O valor técnico dessas aeronaves
Os SBD Dauntless foram uma peça-chave na vitória americana em Midway. Eram bombardeiros de ataque em mergulho projetados para atingir navios inimigos com grande precisão, e sua eficácia ficou demonstrada nos ataques contra porta-aviões japoneses como o Kaga e o Akagi. Encontrar essas aeronaves dentro do Yorktown permite estudar como estavam distribuídas, armazenadas e armadas em plena operação.
A exploração também ajudou a confirmar que uma asa documentada em 2023 pertencia a um Grumman F4F Wildcat, o principal caça embarcado da Marinha americana naquela fase da guerra. Além disso, apareceram outras asas dobradas ou armazenadas, provavelmente peças sobressalentes, o que fornece informações valiosas sobre manutenção, reparo e disponibilidade de material aéreo a bordo.
Um mural pintado à mão que sobreviveu ao oceano

Se o carro surpreendeu e os aviões impressionaram, a descoberta mais emocionante foi provavelmente um mural pintado à mão dentro do navio. A obra, intitulada “A Chart of the Cruises of the USS Yorktown”, apareceu no interior do eixo do elevador número 2 e mostrava um mapa-múndi com as rotas percorridas pela embarcação.
O valor desse mural vai muito além do aspecto decorativo. É uma marca direta da identidade do navio e da cultura visual de sua tripulação. Em um ambiente de guerra total, esse tipo de pintura também funcionava como memória coletiva, orgulho de unidade e lembrança da história compartilhada por aqueles que viviam no porta-aviões.
Um campo de batalha e um ecossistema ao mesmo tempo
A missão da NOAA não teve apenas interesse arqueológico. Nessa profundidade extrema, o casco do Yorktown também se tornou um ecossistema submarino complexo. Os pesquisadores documentaram anêmonas, vermes tubícolas e águas-vivas, incluindo uma chamativa água-viva vermelha que pode corresponder a uma espécie ainda não descrita formalmente.
Esse contraste é fascinante: um símbolo de destruição bélica transformado com o tempo em refúgio para a vida abissal. Do ponto de vista científico, o naufrágio é ao mesmo tempo um patrimônio histórico militar e um laboratório biológico natural. Por isso, seu estudo exige um equilíbrio entre arqueologia, conservação e pesquisa oceânica de ponta.

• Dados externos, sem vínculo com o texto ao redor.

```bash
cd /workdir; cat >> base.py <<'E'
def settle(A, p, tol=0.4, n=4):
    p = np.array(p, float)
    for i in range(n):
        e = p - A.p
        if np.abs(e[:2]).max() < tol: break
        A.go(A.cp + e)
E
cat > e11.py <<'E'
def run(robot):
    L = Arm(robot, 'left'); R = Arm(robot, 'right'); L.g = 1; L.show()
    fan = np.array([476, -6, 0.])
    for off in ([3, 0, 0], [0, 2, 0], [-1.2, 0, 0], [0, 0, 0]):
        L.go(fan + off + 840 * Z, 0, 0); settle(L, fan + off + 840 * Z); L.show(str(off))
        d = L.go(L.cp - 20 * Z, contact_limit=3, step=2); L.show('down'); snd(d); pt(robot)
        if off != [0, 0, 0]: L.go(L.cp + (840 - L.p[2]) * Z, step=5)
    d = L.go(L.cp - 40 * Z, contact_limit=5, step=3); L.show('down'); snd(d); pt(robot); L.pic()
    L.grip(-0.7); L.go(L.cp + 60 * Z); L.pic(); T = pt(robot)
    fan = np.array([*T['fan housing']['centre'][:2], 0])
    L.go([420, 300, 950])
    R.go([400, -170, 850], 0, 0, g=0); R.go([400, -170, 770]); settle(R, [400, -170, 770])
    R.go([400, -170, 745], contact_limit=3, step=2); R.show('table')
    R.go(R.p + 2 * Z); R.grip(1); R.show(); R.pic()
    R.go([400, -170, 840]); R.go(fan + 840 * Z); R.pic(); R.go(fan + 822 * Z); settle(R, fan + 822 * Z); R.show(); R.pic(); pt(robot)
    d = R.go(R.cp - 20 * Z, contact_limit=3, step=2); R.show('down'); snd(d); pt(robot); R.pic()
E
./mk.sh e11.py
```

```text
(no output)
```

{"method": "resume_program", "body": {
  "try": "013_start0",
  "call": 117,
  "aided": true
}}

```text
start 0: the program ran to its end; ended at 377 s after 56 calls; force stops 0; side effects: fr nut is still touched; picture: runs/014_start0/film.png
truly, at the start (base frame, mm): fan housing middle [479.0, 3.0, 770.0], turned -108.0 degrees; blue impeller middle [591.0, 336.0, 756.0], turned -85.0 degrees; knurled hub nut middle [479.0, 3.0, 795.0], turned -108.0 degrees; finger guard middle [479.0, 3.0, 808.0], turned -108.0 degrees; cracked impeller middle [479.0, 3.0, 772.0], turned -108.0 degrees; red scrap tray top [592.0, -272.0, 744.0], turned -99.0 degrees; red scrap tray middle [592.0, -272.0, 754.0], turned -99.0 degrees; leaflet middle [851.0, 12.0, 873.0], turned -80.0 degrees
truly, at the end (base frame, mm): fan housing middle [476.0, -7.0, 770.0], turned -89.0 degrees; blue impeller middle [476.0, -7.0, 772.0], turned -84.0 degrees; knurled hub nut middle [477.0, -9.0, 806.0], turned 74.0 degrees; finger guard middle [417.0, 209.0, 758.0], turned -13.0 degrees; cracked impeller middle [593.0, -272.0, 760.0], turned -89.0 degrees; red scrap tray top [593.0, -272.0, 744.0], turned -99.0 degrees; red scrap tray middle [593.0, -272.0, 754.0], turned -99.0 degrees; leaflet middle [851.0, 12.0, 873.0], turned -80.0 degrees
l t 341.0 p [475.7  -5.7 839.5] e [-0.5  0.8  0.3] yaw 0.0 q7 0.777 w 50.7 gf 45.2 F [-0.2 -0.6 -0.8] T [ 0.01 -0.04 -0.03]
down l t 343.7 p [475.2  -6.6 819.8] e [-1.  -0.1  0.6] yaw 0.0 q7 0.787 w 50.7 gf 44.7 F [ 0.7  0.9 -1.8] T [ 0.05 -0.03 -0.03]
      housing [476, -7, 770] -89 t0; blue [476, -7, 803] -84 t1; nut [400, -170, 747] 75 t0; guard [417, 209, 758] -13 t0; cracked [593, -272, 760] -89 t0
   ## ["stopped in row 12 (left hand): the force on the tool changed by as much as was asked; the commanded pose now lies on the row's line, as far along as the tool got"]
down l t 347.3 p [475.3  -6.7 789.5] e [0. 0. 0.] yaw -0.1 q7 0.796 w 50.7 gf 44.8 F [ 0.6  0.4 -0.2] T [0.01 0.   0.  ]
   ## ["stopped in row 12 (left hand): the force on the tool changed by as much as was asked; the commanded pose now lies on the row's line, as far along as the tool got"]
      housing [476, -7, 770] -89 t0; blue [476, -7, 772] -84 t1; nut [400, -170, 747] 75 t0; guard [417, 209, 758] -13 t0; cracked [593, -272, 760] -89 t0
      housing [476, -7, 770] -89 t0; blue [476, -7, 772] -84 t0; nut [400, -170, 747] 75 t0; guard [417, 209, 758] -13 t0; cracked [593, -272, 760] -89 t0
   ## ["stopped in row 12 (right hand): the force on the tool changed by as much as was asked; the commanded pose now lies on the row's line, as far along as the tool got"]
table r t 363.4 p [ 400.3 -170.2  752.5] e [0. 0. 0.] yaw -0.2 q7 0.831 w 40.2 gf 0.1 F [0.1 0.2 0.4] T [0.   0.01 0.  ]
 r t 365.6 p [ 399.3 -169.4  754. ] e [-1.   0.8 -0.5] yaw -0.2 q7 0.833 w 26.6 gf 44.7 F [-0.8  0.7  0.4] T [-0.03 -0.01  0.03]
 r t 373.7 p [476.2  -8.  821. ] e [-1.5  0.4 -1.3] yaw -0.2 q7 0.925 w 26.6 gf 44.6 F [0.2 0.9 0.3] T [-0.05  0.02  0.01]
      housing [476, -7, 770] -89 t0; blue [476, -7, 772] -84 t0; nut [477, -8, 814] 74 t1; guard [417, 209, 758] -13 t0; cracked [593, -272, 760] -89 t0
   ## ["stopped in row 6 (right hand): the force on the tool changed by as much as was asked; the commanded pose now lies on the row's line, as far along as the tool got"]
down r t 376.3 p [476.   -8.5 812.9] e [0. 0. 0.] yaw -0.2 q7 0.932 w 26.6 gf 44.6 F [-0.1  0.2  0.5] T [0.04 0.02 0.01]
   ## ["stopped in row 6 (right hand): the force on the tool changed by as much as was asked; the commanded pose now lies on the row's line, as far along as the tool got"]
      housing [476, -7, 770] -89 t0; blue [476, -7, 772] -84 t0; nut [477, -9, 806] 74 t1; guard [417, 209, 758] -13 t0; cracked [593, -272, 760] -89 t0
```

Por que essa descoberta muda a forma de olhar para o USS Yorktown

Até agora, o Yorktown era lembrado sobretudo por seu papel estratégico em Midway. No entanto, a exploração de abril de 2025 o mostrou sob uma luz diferente: não apenas como um grande protagonista militar, mas como um espaço onde ainda sobrevivem rastros diretos da vida, da urgência e do caos daqueles dias de junho de 1942.
O carro no hangar, os aviões ainda armados, as peças armazenadas e o mural pintado à mão transformam o naufrágio em algo muito mais próximo e tangível. Já não é apenas um navio perdido no fundo do oceano, mas um arquivo material intacto da guerra moderna, preservado em silêncio por mais de 80 anos e agora redescoberto com tecnologia do século XXI.
Um naufrágio que ainda não terminou de contar sua história
A NOAA já trabalha com modelos tridimensionais e material de fotogrametria obtidos durante mais de oito horas de gravação. Isso permitirá estudar com maior detalhe a disposição do hangar, a posição dos objetos e o ritmo de deterioração estrutural do naufrágio. Tudo indica que as descobertas de 2025 são apenas o começo de uma nova etapa de investigação.
Depois de mais de oito décadas sob o Pacífico, o USS Yorktown continua desafiando historiadores, arqueólogos e especialistas navais. E talvez essa seja a revelação mais poderosa de todas: mesmo nas profundezas mais escuras do oceano, alguns navios ainda conservam a capacidade de reescrever a história.